The space-time interval in General Relativity is $ds^2=g_{\mu\nu}dx^\mu dx^\nu$, where $g_{\mu\nu}$ is the metric tensor. If the space-time is stationary and axisymmetric, the corresponding geometry is described by the Kerr metric, where the non-zero metric coefficients are $g_{tt}$, $g_{rr}$, $g_{\theta\theta}$, $g_{\phi\phi}$ and $g_{t\phi}$. The off-diagonal term $g_{t\phi}\ne0$ implies the axisymmetry.
In the textbook by Landau & Lifshitz, the authors define the 3-dimensional metric tensor $$\gamma_{ij}=\left(-g_{ij}+\frac{g_{0i}g_{0j}}{g_{00}}\right),$$ such that the spatial distance is expressed as $dl^2=\gamma_{ij}dx^idx^j$. Then, the authors define the 3-dimensional vector $\mathbf{g}$ as $$g_i=-\frac{g_{0i}}{g_{00}}.$$ I am trying to calculate the curl of the vector $\mathbf{g}$, i.e., $\mathbf{\nabla}\times\mathbf{g}$, and for this I require to choose a suitable set of basis vectors. However, I am not able to understand how to find the basis vectors.
Could someone please suggest me any hints on how to proceed with the calculation?
This might not be exactly, what you are looking for, but I am unsure, what you mean exactly by "finding basis vectors". If the task is to compute the curl, I suggest to proceed exactly as suggested by Ted Shifrin in the comments. Let me try to outline the concrete computation steps you need to do:
In the given situation, you are working on a 3-dimensional Riemannian manifold with metric $\gamma$. So the components of $\gamma$ can be expressed as $\gamma_{ij}$ with $i,j\in\{1,2,3\}$ in any given chart/coordinate system. So you can choose any coordinate expression for the Kerr metric you like and compute $\gamma$ using the formula from Landau/Lifshitz.
In the same way you can use the other formula from Landau/Lifshitz you gave to compute the components of $\mathbf{g}$. Note that although Landau/Lifshitz call this a vector, it is really a 1-form or a co-vector field, because you compute $g_i$ with a lower index. The components of the actual vector field (contra-variant components) can be computed by $g^i = \gamma^{ij}g_j$, where you need the contra-variant metric components $\gamma^{ij}$. Compute them, e.g., by computing the matrix inverse of $(\gamma_{ij})$.
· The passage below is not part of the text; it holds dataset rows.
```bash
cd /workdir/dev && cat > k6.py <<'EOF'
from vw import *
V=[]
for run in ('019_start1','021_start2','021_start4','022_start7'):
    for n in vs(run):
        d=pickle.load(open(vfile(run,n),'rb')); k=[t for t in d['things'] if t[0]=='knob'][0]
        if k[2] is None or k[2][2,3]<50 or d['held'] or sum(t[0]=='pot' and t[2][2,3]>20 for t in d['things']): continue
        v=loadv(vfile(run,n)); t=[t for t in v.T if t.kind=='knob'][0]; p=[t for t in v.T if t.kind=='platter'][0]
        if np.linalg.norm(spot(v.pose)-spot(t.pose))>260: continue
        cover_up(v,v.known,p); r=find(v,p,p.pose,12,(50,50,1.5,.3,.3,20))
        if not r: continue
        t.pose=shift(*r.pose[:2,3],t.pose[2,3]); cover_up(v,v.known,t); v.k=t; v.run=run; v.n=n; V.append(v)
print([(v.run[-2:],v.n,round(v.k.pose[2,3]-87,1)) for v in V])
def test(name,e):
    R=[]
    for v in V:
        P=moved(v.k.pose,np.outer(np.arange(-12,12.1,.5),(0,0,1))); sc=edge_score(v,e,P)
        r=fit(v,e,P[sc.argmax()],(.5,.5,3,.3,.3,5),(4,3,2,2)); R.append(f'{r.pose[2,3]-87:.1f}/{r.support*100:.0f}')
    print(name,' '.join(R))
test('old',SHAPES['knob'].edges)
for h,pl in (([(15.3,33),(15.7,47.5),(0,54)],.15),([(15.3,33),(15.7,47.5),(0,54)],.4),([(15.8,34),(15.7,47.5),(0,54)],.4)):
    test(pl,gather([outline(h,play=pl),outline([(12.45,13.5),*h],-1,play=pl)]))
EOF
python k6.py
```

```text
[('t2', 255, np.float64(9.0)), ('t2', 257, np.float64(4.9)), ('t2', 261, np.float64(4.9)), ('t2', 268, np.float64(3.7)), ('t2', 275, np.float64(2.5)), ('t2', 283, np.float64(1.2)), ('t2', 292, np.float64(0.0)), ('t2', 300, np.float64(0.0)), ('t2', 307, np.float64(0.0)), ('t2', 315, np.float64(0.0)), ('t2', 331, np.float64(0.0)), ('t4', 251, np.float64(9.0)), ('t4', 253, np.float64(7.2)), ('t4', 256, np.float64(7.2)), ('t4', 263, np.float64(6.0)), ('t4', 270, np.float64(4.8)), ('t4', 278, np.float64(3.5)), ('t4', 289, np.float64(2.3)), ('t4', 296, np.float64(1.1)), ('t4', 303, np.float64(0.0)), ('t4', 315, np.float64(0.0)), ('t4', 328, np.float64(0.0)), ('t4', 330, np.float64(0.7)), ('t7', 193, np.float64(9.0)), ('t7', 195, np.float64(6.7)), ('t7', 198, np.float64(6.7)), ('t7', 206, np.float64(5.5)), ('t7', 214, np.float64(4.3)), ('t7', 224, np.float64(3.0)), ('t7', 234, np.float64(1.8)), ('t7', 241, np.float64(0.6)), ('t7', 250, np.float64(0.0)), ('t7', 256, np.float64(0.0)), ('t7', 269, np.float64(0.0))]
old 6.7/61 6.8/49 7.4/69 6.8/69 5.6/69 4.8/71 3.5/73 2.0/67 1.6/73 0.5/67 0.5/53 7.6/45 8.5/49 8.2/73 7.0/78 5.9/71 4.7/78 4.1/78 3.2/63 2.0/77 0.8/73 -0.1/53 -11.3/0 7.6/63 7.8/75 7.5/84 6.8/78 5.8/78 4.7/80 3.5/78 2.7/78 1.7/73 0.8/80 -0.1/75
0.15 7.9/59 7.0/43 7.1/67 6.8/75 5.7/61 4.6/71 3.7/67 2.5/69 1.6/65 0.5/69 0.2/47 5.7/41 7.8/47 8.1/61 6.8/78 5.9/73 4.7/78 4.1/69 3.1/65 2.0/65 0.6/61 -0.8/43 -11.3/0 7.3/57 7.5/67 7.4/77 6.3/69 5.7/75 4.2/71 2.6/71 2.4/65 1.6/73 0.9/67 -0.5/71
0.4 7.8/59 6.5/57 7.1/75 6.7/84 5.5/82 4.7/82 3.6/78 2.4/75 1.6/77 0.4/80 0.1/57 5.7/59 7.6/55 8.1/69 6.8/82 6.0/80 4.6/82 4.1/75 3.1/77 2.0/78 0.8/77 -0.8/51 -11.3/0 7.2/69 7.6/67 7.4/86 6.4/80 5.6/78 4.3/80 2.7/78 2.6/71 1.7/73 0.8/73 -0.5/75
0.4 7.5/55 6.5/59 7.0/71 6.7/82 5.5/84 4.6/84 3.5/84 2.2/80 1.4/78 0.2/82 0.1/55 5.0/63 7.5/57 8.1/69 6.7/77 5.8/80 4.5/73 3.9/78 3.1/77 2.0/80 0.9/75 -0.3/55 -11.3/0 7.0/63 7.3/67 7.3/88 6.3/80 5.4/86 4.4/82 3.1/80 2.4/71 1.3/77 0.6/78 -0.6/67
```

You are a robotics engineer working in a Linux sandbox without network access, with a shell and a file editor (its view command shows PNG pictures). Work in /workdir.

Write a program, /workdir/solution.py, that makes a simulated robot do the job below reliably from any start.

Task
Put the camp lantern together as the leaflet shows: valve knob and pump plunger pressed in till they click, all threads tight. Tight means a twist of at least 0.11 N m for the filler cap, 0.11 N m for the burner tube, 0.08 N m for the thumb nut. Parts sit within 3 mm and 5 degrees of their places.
On the Riemannian manifold with metric $\gamma$, we can define the curl of a vector field $X$ with components $X^i$ as $$ \nabla\times X := (\star_{\gamma}(\mathrm{d}X^\flat))^\sharp.$$ Here the musical isomorphisms $\flat$ and $\sharp$, just correspond to raising and lowering indices, i.e., $(X^\flat)_i = \gamma_{ij}X^j$ for a vector field $X$ and $(u^\sharp)^i = \gamma^{ij}u_j$ for a co-vector field or 1-form $u$. The operator $\mathrm{d}$ is the exterior derivative. For a 1-form $u$ the component expression for the resulting 2-form $\mathrm{d}u$ is just $$(\mathrm{d}u)_{ij} = \partial_iu_j - \partial_ju_i.$$ $\star_\gamma$ is the Hodge star operator for the metric $\gamma$. In the 3-dimensional case here, it converts a 2-form into a 1-form. You can compute it for the metric $\gamma$, e.g., using the formula in this answer. For the 2-form $\mathrm{d}u$ in the 3-dimensional case here, it breaks down to $$ (\star_\gamma(\mathrm{d}u))_k = \sqrt{\det(\gamma)}\gamma^{il}\gamma^{jm}\varepsilon_{klm}(\mathrm{d}u)_{ij}.$$
Putting everything together, what you might want to compute is: $$ (\nabla\times\mathbf{g})^k = \sqrt{\det(\gamma)}\gamma^{kr}\gamma^{il}\gamma^{jm}\varepsilon_{rlm}(\partial_ig_j - \partial_jg_i).$$
On a side note: I think what Landau/Lifshitz is doing there is called 3+1-splitting or lapse/shift-splitting in general relativity (cf. for example $\S$ 21.4 in Misner, Thorne, Wheeler: Gravitation). The Riemannian metric $\gamma$ will then only be independent of the time $t$ you split away if the spacetime is stationary, which of course is true for the Kerr metric.